Indian agri tailwinds aid input firms but the valuations look pricey
Jan. 5, 2021
- Demand for phosphatic and nutrient-based fertilizers meant healthier financials of fertilizer firms
- Increases in soy and corn acreage kept Latin American demand firm, and would continue driving more purchases of agrochemicals
It seems like 2021 may be a blessed year for agri-input firms. But several stocks have already clocked good gains in 2020, and the high base this year could weigh on growth rates.
Some of the factors that have aided the sector’s performance could continue. Crop seasons have been good. Rising farmer incomes, too, ensured greater demand for seeds, crop protection chemicals and fertilizers. That helped increase agrochemical production 11.4% in H1FY21. Good rains drove key domestic agrochemicals companies’ revenue growth to 16% on average.

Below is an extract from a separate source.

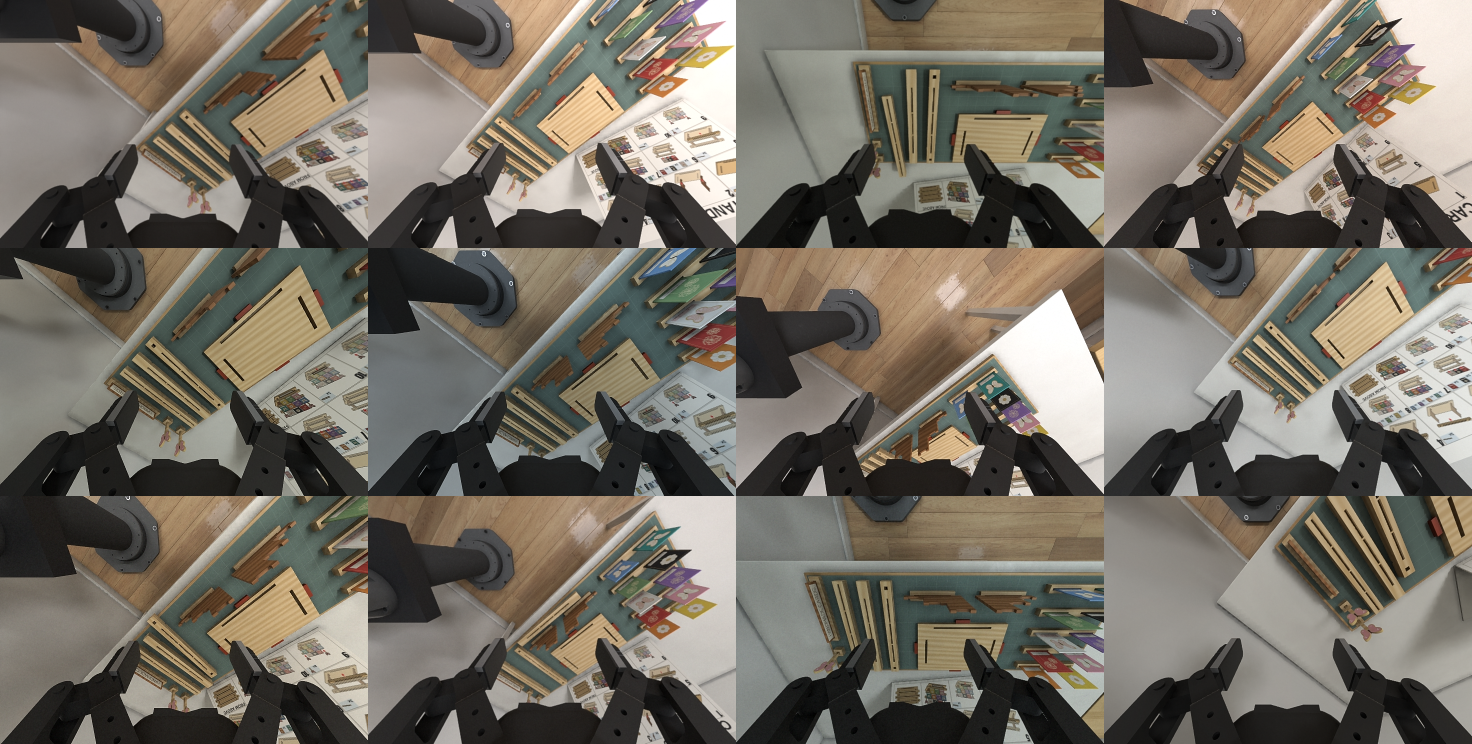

“The outlook for the ongoing rabi season is encouraging, and fertilizer and agrochemicals manufacturers would report healthy performances in H2 FY21," said Motilal Oswal Financial Services Ltd’s analysts in a client note.
Demand for phosphatic and nutrient-based fertilizers meant healthier financials of fertilizer firms. Favourable conditions may keep domestic demand for agrochemicals and fertilizers high, say experts. Good soil moisture and adequate water levels in reservoirs boosted prospects of winter crops. Acreage is also set to improve. Besides, bright prospects of key agrochemicals exporters such as PI Industries Ltd also helped. After logistical hiccups initially in FY21, exports have been good. Exports, primarily directed towards Brazil, the US, Vietnam, Bangladesh, Australia, Costa Rica, France and Indonesia, grew 13.4% H1, suggests Care Ratings data.
Increases in soy and corn acreage kept Latin American demand firm, and would continue driving more purchases of agrochemicals. Favourable weather patterns ensure strong US demand, too. Besides, easing trade tensions with China reduced concerns and better prices of grain in the US is likely to remain favourable for agri-input firms. Demand from Europe has been largely unaffected even after the second covid-19 wave, though one needs to watch the situation.
Even so, agri-input stocks’ valuations reflect much of the better market conditions. Stocks such as PI Industries, Rallis India Ltd and Dhanuka Agritech Ltd have gained 56-86% in the past year.
Note even with the promising outlook overall, agri prospects hinge on continuing favourable climatic conditions such as good monsoons. Further, the high base of last year may also weigh on the upside.